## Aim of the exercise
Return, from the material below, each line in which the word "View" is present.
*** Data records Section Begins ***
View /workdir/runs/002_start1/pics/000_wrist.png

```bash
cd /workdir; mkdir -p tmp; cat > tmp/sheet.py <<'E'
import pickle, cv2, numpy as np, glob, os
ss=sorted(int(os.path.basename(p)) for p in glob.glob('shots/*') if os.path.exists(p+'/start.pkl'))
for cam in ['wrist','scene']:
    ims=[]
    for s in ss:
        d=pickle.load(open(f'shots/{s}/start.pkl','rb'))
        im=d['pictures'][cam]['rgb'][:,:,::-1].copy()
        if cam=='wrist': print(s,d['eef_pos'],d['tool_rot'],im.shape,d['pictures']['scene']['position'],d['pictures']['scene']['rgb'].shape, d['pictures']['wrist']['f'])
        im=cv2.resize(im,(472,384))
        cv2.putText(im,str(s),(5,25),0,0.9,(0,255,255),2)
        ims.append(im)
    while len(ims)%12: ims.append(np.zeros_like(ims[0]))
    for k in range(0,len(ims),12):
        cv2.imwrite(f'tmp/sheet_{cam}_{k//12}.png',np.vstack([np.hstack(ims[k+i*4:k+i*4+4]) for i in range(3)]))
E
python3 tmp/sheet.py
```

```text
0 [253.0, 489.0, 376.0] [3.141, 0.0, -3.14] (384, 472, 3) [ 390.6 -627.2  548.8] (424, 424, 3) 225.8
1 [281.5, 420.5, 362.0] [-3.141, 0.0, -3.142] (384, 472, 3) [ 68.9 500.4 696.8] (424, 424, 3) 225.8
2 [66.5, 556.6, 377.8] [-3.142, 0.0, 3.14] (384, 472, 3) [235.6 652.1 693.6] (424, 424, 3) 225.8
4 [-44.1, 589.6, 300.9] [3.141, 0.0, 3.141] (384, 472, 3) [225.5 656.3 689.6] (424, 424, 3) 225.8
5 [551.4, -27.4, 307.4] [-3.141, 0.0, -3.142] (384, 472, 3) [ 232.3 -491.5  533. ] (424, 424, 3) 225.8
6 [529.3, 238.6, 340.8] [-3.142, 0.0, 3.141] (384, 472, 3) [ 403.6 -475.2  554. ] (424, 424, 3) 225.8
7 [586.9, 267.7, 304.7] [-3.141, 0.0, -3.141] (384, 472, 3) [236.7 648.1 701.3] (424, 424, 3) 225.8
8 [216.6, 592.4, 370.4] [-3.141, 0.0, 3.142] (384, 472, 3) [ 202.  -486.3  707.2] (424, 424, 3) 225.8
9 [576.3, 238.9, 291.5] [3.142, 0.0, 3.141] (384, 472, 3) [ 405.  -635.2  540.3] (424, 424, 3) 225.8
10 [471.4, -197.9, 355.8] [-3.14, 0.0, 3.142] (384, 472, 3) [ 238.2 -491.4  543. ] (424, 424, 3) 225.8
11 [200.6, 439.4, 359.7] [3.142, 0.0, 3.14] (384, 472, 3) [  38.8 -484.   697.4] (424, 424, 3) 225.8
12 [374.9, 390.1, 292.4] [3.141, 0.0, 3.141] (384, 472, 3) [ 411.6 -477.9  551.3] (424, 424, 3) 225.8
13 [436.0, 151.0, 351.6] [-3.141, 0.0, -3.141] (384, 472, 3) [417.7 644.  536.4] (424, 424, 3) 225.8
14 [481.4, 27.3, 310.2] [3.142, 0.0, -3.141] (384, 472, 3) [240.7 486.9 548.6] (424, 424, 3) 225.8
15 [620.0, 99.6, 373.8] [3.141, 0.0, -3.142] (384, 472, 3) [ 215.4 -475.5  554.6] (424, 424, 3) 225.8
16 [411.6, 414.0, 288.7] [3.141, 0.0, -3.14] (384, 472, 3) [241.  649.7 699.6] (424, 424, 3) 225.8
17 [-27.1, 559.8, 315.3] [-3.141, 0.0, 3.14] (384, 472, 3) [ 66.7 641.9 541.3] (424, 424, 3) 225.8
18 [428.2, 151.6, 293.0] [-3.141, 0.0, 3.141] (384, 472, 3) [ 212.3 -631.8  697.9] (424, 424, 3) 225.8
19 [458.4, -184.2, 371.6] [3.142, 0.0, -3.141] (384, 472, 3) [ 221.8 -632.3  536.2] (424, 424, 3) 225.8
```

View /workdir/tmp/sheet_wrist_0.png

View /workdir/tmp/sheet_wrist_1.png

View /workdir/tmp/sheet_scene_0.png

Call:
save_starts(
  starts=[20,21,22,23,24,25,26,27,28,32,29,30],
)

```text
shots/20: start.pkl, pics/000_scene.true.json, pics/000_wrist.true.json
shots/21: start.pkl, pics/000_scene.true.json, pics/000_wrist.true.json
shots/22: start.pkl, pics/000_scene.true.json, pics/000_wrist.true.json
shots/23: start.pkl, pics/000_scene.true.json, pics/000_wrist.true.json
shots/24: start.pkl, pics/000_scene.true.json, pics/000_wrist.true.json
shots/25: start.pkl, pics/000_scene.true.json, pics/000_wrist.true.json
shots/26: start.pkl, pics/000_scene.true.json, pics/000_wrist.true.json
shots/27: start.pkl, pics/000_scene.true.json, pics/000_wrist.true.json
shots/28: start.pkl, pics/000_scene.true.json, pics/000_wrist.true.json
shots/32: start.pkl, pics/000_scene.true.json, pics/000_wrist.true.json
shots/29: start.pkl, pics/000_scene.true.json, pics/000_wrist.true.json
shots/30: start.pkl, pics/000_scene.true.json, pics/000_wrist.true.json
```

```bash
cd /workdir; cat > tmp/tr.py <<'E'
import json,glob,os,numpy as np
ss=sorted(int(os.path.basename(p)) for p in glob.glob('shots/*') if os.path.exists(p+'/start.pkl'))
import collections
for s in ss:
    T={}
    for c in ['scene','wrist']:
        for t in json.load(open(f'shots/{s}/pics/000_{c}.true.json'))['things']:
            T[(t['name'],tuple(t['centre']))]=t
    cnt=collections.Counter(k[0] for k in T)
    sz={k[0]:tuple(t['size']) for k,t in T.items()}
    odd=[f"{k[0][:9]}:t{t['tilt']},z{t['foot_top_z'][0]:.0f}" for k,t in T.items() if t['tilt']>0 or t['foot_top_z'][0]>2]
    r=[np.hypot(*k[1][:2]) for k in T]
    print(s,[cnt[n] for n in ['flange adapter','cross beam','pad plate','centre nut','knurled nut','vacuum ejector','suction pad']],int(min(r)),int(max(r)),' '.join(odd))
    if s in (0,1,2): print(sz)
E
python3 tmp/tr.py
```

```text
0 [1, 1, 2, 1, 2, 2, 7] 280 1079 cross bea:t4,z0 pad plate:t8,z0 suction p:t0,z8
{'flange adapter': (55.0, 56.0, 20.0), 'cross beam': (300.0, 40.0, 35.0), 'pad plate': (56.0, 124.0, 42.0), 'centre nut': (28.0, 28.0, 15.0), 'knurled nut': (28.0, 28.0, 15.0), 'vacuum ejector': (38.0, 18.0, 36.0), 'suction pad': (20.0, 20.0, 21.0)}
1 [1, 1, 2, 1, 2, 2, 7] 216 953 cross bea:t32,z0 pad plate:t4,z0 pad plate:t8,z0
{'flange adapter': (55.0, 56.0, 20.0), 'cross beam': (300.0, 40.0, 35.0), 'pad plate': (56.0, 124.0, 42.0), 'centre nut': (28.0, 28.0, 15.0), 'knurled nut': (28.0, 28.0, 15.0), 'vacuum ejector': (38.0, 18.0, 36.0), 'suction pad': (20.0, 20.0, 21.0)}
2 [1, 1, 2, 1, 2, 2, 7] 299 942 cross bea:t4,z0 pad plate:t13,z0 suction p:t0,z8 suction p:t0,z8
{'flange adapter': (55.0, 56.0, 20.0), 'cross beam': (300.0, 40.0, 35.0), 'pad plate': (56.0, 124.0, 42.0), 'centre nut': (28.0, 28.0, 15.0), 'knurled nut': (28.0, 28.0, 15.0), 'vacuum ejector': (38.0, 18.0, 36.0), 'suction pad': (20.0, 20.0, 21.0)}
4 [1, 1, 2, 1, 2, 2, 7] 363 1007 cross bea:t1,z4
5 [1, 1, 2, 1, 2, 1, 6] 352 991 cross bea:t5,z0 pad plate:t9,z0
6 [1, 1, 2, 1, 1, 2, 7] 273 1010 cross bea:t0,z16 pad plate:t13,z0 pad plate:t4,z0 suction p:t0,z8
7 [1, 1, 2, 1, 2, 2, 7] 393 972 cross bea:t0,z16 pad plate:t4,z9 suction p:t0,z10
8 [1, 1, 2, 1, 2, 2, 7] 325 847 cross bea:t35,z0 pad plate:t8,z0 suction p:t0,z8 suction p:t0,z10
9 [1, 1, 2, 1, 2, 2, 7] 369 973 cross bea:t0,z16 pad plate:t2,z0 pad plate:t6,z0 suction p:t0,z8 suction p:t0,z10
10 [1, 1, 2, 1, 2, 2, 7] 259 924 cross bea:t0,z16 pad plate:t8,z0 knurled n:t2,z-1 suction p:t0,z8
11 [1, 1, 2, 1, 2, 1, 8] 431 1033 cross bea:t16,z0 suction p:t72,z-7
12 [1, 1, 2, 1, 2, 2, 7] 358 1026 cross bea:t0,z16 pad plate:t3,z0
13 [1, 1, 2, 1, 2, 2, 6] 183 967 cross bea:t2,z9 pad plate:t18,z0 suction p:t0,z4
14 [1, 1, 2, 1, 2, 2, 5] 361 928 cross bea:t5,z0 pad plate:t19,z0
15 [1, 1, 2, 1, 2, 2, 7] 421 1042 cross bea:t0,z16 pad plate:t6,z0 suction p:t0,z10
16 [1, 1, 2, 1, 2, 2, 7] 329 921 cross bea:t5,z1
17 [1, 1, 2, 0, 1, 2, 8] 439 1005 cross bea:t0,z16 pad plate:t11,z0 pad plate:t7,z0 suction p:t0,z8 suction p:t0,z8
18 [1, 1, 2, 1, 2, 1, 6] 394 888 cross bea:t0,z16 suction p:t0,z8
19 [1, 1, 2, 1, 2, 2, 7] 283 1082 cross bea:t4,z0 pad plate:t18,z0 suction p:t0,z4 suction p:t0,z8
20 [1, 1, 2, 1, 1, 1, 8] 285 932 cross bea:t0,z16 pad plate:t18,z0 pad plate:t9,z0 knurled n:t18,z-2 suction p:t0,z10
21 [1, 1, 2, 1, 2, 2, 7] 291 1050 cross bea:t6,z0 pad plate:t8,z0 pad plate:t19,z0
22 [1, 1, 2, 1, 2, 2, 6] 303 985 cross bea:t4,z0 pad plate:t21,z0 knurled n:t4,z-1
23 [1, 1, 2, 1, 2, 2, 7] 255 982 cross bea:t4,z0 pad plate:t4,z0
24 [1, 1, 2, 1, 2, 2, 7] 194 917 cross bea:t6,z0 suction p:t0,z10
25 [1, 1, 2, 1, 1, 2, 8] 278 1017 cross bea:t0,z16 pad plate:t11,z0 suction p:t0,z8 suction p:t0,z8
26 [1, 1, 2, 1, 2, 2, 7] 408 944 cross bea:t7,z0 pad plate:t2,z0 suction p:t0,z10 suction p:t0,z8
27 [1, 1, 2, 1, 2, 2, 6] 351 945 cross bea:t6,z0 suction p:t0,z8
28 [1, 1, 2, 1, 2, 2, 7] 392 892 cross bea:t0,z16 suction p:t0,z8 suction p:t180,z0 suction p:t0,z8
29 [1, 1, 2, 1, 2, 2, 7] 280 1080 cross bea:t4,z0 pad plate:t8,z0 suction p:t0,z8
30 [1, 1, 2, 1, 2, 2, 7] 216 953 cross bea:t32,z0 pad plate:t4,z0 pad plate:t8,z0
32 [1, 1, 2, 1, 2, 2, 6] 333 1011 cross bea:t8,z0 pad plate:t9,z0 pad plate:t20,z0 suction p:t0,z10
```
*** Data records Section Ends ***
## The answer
View /workdir/runs/002_start1/pics/000_wrist.png
View /workdir/tmp/sheet_wrist_0.png
View /workdir/tmp/sheet_wrist_1.png
View /workdir/tmp/sheet_scene_0.png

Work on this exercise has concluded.